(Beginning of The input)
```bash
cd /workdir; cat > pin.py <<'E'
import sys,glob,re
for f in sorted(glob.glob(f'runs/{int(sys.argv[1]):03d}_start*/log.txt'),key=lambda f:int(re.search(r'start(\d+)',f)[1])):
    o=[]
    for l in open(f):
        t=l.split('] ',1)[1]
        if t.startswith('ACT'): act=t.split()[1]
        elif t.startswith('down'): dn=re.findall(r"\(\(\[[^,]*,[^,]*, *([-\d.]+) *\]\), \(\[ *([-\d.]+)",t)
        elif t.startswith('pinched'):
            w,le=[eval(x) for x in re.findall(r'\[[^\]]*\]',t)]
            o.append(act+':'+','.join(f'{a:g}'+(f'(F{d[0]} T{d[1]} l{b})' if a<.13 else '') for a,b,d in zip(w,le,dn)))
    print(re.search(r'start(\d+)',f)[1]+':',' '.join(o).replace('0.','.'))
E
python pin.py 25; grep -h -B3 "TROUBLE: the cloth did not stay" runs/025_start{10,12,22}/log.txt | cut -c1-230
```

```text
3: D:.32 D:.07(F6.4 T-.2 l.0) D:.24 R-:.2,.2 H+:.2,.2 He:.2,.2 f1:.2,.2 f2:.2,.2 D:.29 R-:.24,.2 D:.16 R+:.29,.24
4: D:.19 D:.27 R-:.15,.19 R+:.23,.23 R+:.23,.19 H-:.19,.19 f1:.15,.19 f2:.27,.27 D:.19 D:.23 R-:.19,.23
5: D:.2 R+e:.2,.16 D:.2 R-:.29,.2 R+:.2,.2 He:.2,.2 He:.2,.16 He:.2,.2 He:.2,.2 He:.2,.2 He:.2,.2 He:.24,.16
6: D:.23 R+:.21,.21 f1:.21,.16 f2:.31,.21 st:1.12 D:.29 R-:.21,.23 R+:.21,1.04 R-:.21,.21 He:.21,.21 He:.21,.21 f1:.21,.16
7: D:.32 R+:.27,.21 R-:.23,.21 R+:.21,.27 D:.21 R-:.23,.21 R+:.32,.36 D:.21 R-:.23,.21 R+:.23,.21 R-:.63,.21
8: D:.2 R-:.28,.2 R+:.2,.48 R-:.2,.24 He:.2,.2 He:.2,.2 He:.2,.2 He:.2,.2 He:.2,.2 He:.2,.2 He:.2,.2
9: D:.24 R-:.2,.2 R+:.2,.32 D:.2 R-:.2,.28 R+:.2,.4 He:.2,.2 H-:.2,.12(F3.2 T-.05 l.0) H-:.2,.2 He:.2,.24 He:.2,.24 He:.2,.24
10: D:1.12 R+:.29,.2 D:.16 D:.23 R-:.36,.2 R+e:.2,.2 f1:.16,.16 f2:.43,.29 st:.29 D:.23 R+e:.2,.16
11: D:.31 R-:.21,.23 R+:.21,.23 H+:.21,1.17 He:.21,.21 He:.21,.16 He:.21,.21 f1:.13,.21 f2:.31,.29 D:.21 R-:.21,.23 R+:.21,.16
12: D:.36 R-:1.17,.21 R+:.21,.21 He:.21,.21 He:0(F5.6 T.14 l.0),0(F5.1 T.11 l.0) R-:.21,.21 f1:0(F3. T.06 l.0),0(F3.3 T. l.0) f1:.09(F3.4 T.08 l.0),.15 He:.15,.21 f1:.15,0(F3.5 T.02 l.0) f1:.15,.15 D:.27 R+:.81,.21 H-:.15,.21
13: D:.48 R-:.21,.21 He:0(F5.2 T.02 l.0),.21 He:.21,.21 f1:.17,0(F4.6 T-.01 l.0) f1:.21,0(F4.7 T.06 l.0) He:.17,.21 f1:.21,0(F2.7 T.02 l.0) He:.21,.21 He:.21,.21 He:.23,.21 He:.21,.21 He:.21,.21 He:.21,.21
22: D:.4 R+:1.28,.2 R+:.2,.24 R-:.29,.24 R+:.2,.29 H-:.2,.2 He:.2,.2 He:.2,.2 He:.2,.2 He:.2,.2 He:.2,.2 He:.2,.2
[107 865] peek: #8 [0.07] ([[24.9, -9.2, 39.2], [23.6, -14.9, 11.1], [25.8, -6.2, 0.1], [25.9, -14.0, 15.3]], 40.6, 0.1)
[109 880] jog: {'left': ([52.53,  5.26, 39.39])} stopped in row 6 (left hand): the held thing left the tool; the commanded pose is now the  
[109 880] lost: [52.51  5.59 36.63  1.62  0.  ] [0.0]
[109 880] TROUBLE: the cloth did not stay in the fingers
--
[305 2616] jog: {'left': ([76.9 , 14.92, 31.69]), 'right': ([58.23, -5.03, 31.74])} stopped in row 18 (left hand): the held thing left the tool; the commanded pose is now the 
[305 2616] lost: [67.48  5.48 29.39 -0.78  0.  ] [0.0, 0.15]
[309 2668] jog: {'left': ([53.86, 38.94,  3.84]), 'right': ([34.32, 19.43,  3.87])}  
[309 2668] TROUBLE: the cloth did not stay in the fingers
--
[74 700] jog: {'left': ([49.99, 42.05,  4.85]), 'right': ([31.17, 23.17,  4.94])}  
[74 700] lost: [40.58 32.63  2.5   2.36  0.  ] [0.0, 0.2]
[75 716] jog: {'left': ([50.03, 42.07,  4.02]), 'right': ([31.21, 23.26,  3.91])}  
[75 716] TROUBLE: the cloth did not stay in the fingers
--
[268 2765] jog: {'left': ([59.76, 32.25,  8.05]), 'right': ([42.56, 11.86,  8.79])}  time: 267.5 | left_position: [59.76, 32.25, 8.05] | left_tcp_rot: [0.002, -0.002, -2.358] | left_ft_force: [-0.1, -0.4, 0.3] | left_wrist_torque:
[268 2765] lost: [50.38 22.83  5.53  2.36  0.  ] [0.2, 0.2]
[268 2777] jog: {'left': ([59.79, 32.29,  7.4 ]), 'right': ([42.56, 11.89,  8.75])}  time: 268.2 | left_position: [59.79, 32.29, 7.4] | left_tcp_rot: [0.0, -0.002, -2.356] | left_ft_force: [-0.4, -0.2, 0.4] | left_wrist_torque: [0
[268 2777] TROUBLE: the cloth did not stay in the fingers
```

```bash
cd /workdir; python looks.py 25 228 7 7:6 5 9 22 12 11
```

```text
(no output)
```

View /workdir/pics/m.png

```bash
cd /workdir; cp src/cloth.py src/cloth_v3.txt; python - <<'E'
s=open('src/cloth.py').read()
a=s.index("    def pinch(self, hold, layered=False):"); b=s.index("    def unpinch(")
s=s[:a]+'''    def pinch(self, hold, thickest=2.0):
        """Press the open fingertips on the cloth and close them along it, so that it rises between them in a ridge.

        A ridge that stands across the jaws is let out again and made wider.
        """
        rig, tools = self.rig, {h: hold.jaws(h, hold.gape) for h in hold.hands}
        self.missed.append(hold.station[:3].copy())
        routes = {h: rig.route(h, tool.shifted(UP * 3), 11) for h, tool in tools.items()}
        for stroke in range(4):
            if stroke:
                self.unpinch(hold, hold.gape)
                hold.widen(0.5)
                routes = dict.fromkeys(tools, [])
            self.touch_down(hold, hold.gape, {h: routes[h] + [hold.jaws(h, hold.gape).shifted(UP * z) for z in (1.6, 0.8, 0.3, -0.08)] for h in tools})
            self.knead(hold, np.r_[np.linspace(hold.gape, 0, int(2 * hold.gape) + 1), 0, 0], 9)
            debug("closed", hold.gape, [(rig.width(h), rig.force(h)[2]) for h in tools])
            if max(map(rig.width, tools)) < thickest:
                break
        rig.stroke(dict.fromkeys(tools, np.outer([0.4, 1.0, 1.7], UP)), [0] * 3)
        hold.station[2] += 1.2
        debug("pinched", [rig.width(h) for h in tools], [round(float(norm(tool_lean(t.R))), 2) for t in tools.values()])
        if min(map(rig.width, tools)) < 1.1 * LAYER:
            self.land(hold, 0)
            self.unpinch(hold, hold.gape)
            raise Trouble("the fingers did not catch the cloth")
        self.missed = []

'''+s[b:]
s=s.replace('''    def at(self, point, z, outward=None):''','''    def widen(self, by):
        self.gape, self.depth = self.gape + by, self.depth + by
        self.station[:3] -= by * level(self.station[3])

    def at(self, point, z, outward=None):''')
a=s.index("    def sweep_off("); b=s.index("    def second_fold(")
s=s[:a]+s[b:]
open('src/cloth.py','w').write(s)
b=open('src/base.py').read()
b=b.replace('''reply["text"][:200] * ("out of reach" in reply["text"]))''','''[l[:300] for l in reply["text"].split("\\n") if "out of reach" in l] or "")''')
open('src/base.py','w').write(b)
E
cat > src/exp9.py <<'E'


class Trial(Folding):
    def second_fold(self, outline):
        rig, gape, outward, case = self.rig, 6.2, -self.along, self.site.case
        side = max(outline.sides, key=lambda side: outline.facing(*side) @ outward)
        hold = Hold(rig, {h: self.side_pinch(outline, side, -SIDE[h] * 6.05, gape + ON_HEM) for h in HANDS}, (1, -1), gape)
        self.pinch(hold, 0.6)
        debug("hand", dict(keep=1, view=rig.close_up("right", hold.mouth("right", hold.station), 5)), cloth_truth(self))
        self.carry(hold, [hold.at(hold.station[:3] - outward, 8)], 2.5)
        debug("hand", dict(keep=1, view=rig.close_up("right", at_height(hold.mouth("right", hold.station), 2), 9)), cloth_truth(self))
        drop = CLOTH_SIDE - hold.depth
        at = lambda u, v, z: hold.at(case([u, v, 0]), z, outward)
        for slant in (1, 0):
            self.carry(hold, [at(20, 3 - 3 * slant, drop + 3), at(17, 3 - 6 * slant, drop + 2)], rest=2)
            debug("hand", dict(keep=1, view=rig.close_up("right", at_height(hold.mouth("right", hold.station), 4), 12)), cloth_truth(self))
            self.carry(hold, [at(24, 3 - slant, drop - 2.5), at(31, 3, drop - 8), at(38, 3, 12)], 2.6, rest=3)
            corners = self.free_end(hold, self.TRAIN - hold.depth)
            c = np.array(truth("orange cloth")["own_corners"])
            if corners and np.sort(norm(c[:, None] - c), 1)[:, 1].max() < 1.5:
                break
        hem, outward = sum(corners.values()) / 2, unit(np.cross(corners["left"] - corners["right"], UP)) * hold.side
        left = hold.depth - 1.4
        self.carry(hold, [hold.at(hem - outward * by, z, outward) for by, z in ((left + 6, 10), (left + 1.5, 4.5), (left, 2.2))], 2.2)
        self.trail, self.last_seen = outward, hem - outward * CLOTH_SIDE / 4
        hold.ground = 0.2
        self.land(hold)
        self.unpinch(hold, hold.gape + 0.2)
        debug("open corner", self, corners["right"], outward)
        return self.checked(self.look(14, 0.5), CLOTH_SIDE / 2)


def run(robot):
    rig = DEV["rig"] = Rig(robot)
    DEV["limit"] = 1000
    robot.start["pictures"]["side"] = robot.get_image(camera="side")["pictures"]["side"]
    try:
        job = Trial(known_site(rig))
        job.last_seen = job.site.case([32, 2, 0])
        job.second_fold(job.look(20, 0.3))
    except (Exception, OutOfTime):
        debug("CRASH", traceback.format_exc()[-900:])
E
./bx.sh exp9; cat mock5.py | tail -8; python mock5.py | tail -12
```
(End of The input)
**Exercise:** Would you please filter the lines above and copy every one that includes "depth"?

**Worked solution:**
        self.gape, self.depth = self.gape + by, self.depth + by
        drop = CLOTH_SIDE - hold.depth
            corners = self.free_end(hold, self.TRAIN - hold.depth)
        left = hold.depth - 1.4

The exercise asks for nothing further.